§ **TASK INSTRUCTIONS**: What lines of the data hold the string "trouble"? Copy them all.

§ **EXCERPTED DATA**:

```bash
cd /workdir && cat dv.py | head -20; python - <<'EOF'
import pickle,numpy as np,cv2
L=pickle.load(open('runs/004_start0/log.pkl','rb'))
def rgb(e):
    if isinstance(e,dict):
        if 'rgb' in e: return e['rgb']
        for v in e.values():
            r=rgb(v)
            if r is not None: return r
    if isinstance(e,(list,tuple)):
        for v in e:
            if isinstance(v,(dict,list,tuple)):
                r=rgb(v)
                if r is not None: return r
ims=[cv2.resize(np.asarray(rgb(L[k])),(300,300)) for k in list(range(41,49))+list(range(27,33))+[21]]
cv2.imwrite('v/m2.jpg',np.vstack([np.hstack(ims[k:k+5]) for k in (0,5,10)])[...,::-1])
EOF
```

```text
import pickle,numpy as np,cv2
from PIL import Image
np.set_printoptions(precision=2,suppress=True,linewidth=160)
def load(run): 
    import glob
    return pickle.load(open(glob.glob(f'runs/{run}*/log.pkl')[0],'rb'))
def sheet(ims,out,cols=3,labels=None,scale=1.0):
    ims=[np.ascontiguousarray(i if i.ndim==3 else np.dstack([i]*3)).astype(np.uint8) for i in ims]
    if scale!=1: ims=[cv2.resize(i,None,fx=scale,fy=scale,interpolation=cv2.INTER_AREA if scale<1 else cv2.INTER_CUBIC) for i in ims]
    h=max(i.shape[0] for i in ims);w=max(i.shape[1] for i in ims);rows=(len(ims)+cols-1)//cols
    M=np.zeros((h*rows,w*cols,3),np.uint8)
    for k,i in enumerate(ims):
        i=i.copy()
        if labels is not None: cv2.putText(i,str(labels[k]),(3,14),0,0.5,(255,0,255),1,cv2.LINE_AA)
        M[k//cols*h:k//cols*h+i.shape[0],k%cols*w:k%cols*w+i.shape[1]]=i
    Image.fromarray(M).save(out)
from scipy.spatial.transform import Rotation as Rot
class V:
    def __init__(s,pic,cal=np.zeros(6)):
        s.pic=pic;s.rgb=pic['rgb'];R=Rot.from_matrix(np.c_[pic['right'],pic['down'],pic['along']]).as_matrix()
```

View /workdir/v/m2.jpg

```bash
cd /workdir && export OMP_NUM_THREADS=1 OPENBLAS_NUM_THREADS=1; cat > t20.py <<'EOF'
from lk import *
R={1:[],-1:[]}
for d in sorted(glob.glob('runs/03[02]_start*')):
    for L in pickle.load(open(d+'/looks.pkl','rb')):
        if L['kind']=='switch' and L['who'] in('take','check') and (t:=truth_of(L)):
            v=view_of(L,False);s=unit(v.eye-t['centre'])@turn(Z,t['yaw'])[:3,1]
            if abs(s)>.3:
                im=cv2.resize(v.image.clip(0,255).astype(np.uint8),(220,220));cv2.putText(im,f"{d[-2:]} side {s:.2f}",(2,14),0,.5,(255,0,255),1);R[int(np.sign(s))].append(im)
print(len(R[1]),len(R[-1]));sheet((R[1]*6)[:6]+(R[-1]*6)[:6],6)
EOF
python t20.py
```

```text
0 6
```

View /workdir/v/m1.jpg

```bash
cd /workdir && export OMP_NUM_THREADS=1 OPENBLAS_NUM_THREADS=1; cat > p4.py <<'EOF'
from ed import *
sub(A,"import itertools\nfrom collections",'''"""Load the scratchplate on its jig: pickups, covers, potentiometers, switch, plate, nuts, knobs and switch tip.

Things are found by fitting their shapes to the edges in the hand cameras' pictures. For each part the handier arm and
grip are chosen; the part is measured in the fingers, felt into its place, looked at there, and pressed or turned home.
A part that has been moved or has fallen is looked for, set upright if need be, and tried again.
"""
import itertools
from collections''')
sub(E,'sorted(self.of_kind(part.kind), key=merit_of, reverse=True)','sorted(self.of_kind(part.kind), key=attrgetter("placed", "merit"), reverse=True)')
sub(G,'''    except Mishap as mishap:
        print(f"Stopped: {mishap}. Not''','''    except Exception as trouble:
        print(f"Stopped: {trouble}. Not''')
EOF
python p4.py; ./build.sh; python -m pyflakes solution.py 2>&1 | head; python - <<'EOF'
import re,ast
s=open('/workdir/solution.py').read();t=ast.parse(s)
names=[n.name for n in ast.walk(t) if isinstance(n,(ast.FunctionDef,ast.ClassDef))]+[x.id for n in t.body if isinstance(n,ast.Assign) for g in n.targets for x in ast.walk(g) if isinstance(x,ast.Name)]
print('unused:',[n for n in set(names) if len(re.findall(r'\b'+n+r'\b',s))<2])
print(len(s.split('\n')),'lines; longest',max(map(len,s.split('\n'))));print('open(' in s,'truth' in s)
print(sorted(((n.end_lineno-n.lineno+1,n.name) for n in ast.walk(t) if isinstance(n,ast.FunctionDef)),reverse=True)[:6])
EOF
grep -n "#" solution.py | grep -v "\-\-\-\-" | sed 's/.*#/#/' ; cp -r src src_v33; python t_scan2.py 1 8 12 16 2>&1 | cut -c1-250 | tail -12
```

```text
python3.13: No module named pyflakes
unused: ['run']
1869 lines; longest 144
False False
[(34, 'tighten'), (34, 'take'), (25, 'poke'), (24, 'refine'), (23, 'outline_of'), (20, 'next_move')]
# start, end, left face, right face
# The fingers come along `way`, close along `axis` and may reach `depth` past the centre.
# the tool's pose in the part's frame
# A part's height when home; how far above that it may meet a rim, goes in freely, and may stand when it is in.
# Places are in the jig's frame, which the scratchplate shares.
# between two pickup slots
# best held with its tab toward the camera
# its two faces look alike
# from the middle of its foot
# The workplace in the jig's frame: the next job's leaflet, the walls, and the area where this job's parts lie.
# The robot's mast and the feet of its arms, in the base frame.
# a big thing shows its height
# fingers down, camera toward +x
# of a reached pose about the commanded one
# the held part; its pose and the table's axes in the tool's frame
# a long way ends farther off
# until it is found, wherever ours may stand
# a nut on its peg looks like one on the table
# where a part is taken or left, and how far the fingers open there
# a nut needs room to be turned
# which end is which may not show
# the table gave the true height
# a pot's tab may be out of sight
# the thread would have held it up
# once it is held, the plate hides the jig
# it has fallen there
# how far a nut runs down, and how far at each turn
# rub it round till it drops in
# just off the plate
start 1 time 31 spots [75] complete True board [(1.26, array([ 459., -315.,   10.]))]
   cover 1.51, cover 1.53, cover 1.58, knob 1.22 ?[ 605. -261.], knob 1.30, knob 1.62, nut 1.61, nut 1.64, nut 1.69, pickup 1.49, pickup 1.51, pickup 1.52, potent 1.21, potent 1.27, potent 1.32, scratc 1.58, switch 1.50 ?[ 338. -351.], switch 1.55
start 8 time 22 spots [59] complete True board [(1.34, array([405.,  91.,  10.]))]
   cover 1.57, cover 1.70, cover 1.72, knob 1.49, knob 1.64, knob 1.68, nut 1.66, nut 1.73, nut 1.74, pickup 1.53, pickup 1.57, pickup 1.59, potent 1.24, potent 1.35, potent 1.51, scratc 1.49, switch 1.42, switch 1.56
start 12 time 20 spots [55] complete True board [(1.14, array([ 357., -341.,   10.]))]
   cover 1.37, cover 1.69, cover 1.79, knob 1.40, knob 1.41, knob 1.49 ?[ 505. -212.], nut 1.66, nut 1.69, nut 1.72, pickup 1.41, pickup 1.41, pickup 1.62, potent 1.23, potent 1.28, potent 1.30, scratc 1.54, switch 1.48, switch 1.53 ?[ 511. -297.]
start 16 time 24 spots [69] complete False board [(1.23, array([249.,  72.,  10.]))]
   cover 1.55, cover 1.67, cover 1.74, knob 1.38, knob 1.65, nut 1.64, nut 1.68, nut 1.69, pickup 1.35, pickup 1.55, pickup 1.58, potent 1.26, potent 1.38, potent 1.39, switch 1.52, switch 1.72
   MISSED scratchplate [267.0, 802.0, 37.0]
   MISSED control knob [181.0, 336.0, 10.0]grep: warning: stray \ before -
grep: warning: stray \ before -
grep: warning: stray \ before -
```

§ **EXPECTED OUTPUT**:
        print(f"Stopped: {mishap}. Not''','''    except Exception as trouble:
        print(f"Stopped: {trouble}. Not''')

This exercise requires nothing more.